= F. Lynn McNulty =

Lt. Col. Frederick “F.” Lynn McNulty (1939–2012) was the first Director of Information Systems Security for the U.S. State Department, a pioneer in the field of cybersecurity, and has been characterized as the “father” of U.S. federal information security. His peers eulogized him as a tireless advocate for the security of the nation. He was an early and persistent champion of information security in government.

==Cybersecurity==
McNulty played a key role in influencing U.S. national security policy on everything from export controls on commercial encryption products to the deployment of key federal cybersecurity infrastructure. He was repeatedly called to testify on cybersecurity matters by U.S. House and Senate subcommittees. According to SCMagazine.com’s Robert Bigman, McNulty’s contributions to cybersecurity are “woven into the DNA of almost every government information security policy and program,” and his security initiatives became a model within the federal government and served as the basis for The Computer Security Act of 1987. In its June 15, 2012 edition, Federal Computer Weekly identified McNulty as one of the key thought leaders in the field of cybersecurity during the preceding quarter century.

A Fellow of the International Information Systems Security Consortium (ISC)², McNulty was the recipient of the Federal 100 Award and inducted into the Information Systems Security Association (ISSA) Hall of Fame. His publications include F. Lynn McNulty “Encryption's Importance to Economic and Infrastructure Security”, 9 Duke Journal of Comparative & International Law 427–450 (1999).

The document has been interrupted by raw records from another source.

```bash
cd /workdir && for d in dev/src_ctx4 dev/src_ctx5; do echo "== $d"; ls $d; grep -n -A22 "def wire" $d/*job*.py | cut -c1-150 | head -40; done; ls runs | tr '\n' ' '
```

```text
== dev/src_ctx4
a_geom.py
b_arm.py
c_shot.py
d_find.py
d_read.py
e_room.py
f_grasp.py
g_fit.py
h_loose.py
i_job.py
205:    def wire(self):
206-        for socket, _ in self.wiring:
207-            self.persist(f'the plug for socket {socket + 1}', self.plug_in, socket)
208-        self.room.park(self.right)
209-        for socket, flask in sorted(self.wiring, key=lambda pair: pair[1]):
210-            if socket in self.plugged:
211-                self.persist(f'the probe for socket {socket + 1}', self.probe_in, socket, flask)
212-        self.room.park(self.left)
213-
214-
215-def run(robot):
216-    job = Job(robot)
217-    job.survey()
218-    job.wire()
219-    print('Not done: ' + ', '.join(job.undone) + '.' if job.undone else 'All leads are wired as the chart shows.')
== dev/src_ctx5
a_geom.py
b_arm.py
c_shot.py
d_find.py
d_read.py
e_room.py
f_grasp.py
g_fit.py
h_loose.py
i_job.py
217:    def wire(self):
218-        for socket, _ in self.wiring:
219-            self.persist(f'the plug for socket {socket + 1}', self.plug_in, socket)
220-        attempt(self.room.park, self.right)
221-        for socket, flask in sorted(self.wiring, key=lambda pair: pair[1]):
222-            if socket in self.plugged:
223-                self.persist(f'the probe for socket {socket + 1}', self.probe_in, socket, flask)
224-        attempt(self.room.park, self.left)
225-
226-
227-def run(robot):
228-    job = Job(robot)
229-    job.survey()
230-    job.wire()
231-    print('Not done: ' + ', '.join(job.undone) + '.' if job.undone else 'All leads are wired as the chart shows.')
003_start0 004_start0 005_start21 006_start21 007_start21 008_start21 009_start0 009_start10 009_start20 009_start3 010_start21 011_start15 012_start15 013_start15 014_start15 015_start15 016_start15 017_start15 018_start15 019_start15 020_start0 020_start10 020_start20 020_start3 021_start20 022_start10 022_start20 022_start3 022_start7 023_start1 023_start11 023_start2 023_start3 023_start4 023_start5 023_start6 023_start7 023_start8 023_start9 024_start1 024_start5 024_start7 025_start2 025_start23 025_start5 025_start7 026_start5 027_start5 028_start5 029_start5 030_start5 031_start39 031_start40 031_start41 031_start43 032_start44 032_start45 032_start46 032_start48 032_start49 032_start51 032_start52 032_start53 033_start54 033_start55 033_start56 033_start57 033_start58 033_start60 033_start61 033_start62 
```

==Background & Postscript==
Born in Alameda, California, McNulty received his B.A. in international affairs from the University of California, Berkeley. He was awarded 2 master's degrees, an M.A. in international affairs from San Jose State and an M.P.A. from George Washington University. A United States Army Reserve officer from 1963 until 1999, Frederick Lynn McNulty was activated for four years during the Vietnam War. In the late 1960s and early 1970s, McNulty worked in information security at the Central Intelligence Agency. He retired from government in 1995. McNulty died of an aggressive lymphoma in 2012. He is buried at Arlington National Cemetery.

==Honors==
In late 2013, the (ISC)² created the McNulty Award, one of its U.S. Government Information Security Leadership Awards (GISLA), in F. Lynn McNulty's honor. The F. Lynn McNulty Tribute GISLA will recognize a member of the U.S. federal information security community who upholds McNulty’s legacy as a visionary and innovator through outstanding service and commitment. The organization shall bestow the first F. Lynn McNulty GISLA in October, 2013. In 2014, F. Lynn McNulty was, himself, posthumously awarded the Lifetime Achievement Award at the 17th annual bestowing of awards for excellence in information security and public policy at the RSA global information security conference in San Francisco, California. His widow Peggy McNulty accepted the award.